Por desgracia, aunque no triunfó judicialmente, esta estrategia tuvo notable éxito en términos de relaciones públicas: a pesar de la sentencia condenatoria mencionada, a día de hoy, en Wikipedia se comunica que la presa falló por “negligencia de un aviso de lluvias fuertes en la zona” y, en el imaginario de muchos ciudadanos, la culpa fue de la gota fría.

El establishment político español aprendió de la experiencia y, con el apoyo mutuo de Gobiernos de ambos colores, nunca permitió un revés judicial así.

Frente a graves catástrofes como la de Aznalcóllar o el Prestige, la instrumentalización política de los expertos científico-técnicos combina elementos típicos de las estrategias de relaciones públicas, mediante la creación de “comités de expertos” seleccionados conforme a criterios de lealtad política, lo que permite centralizar toda la comunicación pública en el presidente de dicha comisión, satisfacer a los medios mediante la producción reiterada de informes más ajustados al tempo periodístico que al de generación de información contrastada y fiable, desacreditar a las fuentes independientes, restringir el acceso de expertos independientes a datos relevantes y, en resumen, establecerse rápidamente como la única fuente fiable de análisis de la situación.

Esta estrategia funcionó exitosamente en Aznalcóllar, en buena parte debido a la confluencia de intereses de administraciones de ambos partidos que querían evitar ser declaradas responsables de lo ocurrido.

Aunque no todo fueron sombras: la decidida acción de algunos expertos como Miguel Delibes y Miguel Ferrer, el exdirector y el director de la Estación Biológica de Doñana (CSIC) a la sazón, respectivamente, unida a la capacidad de diálogo que proporcionaba la afinidad ideológica entre el presidente de la comisión y el Gobierno, fue clave para solventar la renuncia de este último a actuaciones clave como el tratamiento de las aguas contaminadas almacenadas en Entremuros, junto al Parque Nacional de Doñana.

Donde sí se reveló, sin embargo, la naturaleza más instrumentalizadora que subyacía al nombramiento de estas comisiones fue en los esfuerzos para minimizar tanto la dispersión de contaminantes causada por las labores de limpieza de lodos como el grave legado ambiental del vertido tóxico. En el primer caso, la Junta llegó a intervenir para evitar que el Comité de Expertos siguiera haciendo públicos sus datos, y nombró un “comité de sabios” andaluces paralelo a la comisión de expertos del ministerio.

En el segundo, tras hacerse público que los niveles de contaminación residual superaban en mucho los esperados, la comisión anunció (nada menos que en Nature) que “la regeneración del suelo mediante plantas nativas capaces de extraer el arsénico”, combinada con “el desarrollo de plantas modificadas genéticamente” y con “nuevas tecnologías basadas en el análisis molecular de los mecanismos genéticos y bioquímicos de absorción de contaminantes”, resolverían el problema.
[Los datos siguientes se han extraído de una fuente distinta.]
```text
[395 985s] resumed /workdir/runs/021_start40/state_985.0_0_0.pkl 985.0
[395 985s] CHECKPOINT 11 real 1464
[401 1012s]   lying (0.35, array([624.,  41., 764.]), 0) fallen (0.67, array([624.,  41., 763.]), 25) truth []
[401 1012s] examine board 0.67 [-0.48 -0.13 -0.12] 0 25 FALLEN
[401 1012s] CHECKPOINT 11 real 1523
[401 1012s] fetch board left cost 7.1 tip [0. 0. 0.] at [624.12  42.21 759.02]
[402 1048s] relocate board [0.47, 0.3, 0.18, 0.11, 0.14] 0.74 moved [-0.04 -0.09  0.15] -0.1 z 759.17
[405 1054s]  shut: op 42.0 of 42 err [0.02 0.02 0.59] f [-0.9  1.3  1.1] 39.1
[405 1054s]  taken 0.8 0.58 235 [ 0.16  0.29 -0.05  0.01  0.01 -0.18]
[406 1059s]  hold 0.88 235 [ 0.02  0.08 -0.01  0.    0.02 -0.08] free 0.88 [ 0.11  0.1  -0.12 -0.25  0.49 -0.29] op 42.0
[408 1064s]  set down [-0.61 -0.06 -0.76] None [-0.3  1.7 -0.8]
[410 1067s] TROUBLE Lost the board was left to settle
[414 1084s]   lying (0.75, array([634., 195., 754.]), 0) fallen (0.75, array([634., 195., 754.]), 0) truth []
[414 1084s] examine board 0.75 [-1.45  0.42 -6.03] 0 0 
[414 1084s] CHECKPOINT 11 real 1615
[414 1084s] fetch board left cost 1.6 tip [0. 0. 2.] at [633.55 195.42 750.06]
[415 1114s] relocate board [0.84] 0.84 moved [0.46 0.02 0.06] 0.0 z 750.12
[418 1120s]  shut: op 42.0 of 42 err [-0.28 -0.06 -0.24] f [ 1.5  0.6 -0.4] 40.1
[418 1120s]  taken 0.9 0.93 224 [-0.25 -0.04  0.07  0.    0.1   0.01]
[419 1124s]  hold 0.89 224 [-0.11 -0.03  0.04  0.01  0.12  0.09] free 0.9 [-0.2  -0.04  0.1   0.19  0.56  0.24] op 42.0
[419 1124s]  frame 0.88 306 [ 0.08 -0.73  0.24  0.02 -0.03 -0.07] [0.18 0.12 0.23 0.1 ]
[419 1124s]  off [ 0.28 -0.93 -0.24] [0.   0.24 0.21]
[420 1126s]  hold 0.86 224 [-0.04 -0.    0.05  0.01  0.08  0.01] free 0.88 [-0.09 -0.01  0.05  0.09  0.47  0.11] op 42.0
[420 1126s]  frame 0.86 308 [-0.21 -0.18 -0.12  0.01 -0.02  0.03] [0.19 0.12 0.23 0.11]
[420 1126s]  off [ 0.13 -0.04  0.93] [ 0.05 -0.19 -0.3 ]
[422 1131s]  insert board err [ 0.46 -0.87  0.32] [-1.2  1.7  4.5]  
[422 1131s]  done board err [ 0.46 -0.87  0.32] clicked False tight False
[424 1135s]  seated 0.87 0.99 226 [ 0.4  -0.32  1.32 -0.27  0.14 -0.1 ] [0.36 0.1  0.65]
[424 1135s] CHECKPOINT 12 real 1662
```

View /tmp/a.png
Trece años más tarde, las acciones de remediación se han centrado en prevenir la removilización de los metales, sin reducir su concentración en el suelo, y no se ha realizado ninguna actuación significativa de reducción de contaminación mediante plantas bioacumuladoras en la zona del vertido. Tampoco hemos conseguido localizar ningún estudio científico relevante que avance en esta última dirección, más allá del aislamiento de rizobios resistentes a los metales del suelo, que tan solo representa un tímido primer paso.

Mientras tanto, eso sí, varios estudios han ido demostrando tanto la escasa eficiencia de la fitorremediación como la persistencia de la contaminación residual en los suelos afectados por el vertido, su efecto sobre la fauna, bioacumulación en la flora e impacto sobre los ecosistemas nativos, que se suman a los efectos a largo plazo del vertido tóxico inicial.

Al final, sin embargo, todo salió a pedir de boca: la audiencia exculpó a los técnicos de la administración, los tribunales eximieron a Boliden (la empresa responsable) de pagar los costes de la limpieza, las OPIs y universidades andaluzas recibieron generosos fondos para investigar “los efectos del vertido” y, años después, los medios de comunicación concluían que todo había salido bien gracias a que “Aznar había escuchado a la ciencia”.

La estrategia funcionó peor para mitigar las críticas independientes en el caso del Prestige, aunque el control de la información ha servido sobradamente, al menos hasta la fecha, para su propósito principal: minimizar los daños para los responsables en términos tanto electorales como judiciales.

Como discutimos recientemente, para lograrlo no faltaron los recursos habituales: una comisión de expertos nombrada cuando las decisiones más graves ya han sido tomadas en función de criterios exclusivamente políticos, una batería de trabajos supuestamente científico-técnicos que abundan en justificar la acción de las autoridades y mitigar sus consecuencias (liderados por informes del CEDEX, organismo al que recordarán del párrafo sobre la presa de Tous), un chivo expiatorio en quien concentrar la responsabilidad, y el control de la acción judicial para evitar que esta alcanzara instancias superiores (en las que la mayor independencia judicial da acceso a requerir el asesoramiento de expertos independientes).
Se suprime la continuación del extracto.